Art. 15 – Estinzione del rapporto di lavoro
Art. 15 – Estinzione del rapporto di lavoro1. Il rapporto di lavoro si conclude alla scadenza del termine finale del contratto, salvo quanto disposto dall’art. 13.
2. Ciascuno dei contraenti può recedere dal contratto prima della scadenza del termine, qualora si verifichi una causa che, ai sensi dell’art. 2119 c.c., non consenta la prosecuzione, anche provvisoria, del rapporto, ovvero per impossibilità sopravvenuta.
3. Il contratto può essere inoltre risolto:
- per la mancata predisposizione della relazione da parte del contrattista, oppure la mancata sua validazione da parte del Responsabile Scientifico della ricerca, in ogni caso previa delibera del Consiglio di Dipartimento;
- per violazioni del Codice etico e di comportamento dell’Ateneo che, per la loro gravità, non rendano possibile la prosecuzione del rapporto di lavoro;
- per l’annullamento della procedura di reclutamento;
- per mancato superamento del periodo di prova;
- per ogni ulteriore causa di risoluzione prevista dalla normativa vigente.

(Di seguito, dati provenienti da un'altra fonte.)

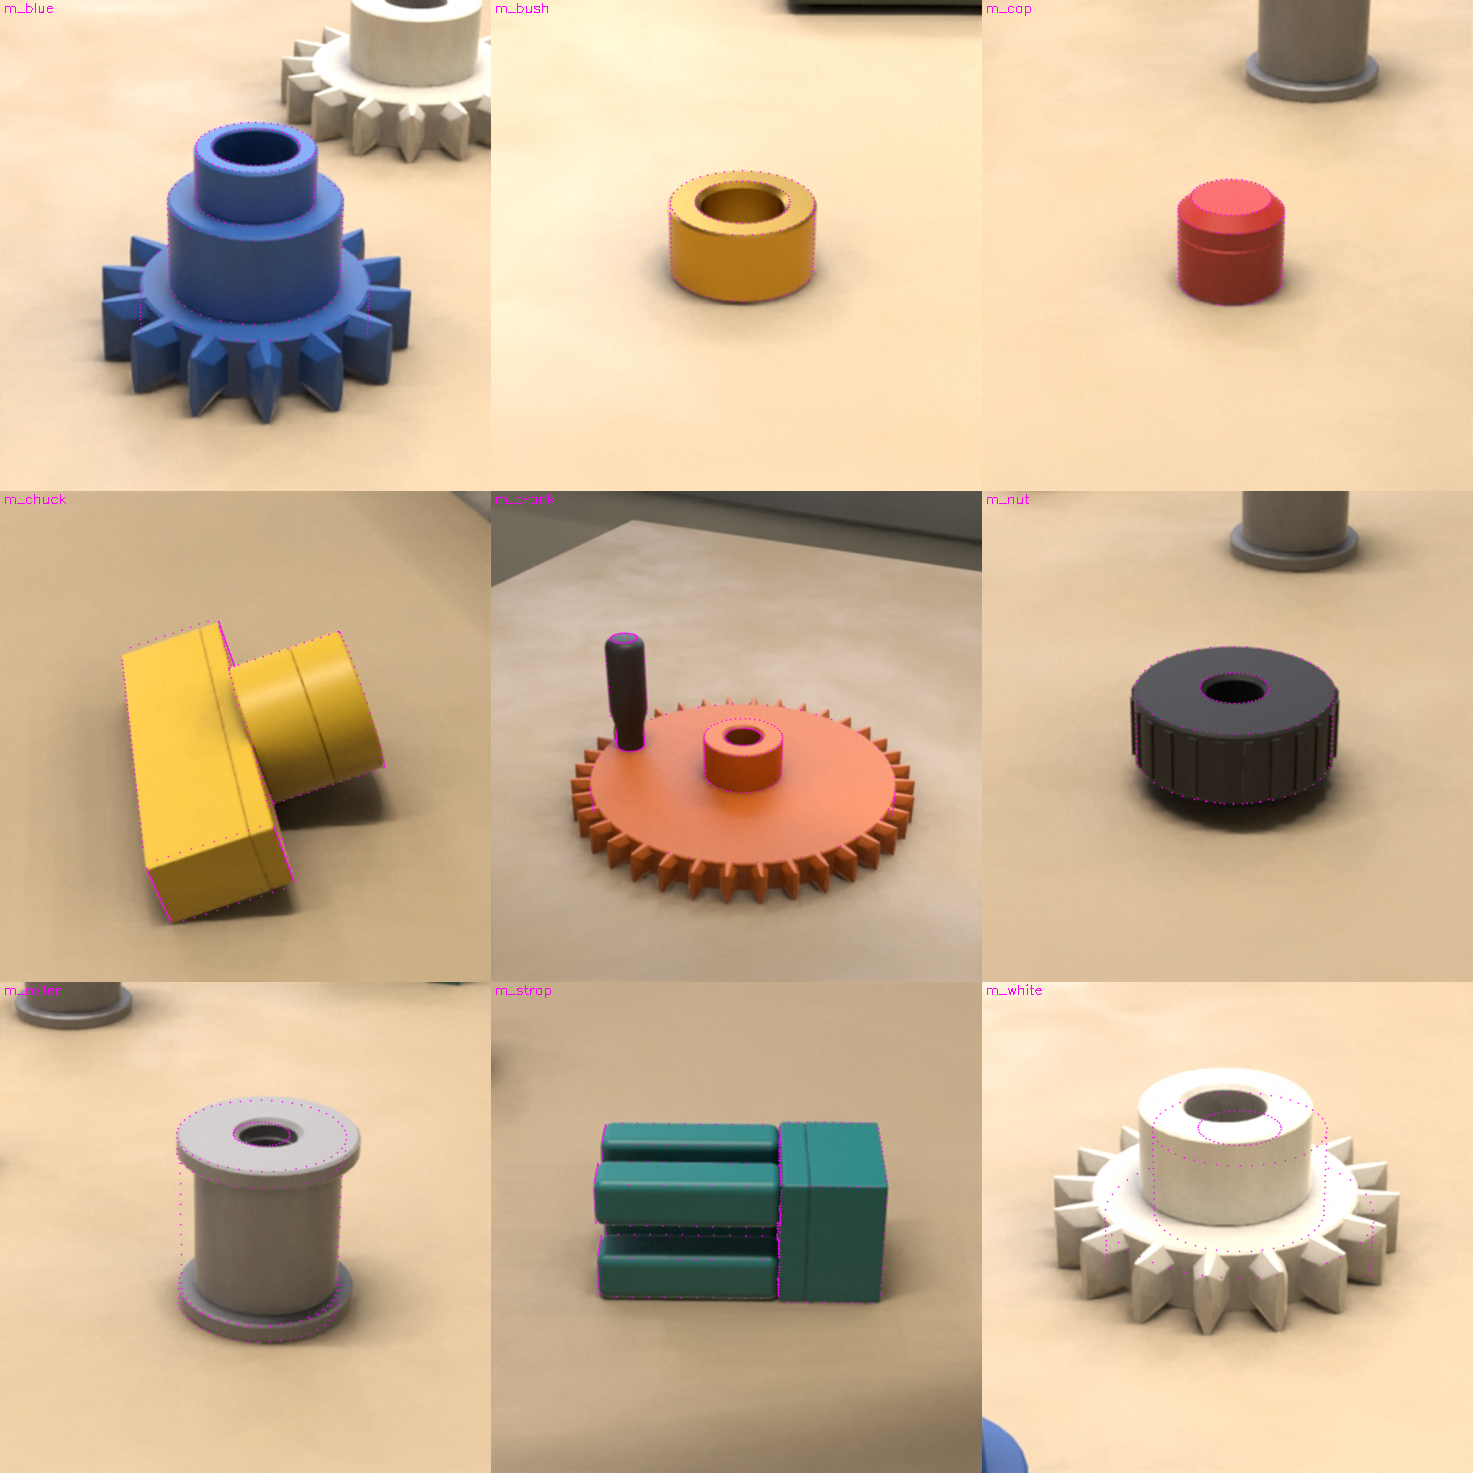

4. Durante il periodo di prova il contrattista può recedere dal contratto, in qualsiasi momento, senza obbligo di preavviso né di indennità sostitutiva del preavviso. Successivamente alla scadenza del periodo di prova, il contrattista può recedere per iscritto dando un preavviso pari ad almeno 30 giorni. In caso di mancato preavviso l’Amministrazione tratterrà al contrattista un importo corrispondente alla retribuzione per il periodo di preavviso non dato. Tale penale può essere esclusa qualora il contrattista receda per:
- opzione per l’ufficio di ricercatore o professore universitario di ruolo;
- assunzione presso enti pubblici e/o privati, nel caso in cui l’interessato dimostri o dichiari, sotto la propria responsabilità, di essere stato impossibilitato a rispettare il termine di preavviso;
- gravi e imprevedibili motivi di carattere personale o familiare dichiarati dall’interessato sotto la propria responsabilità.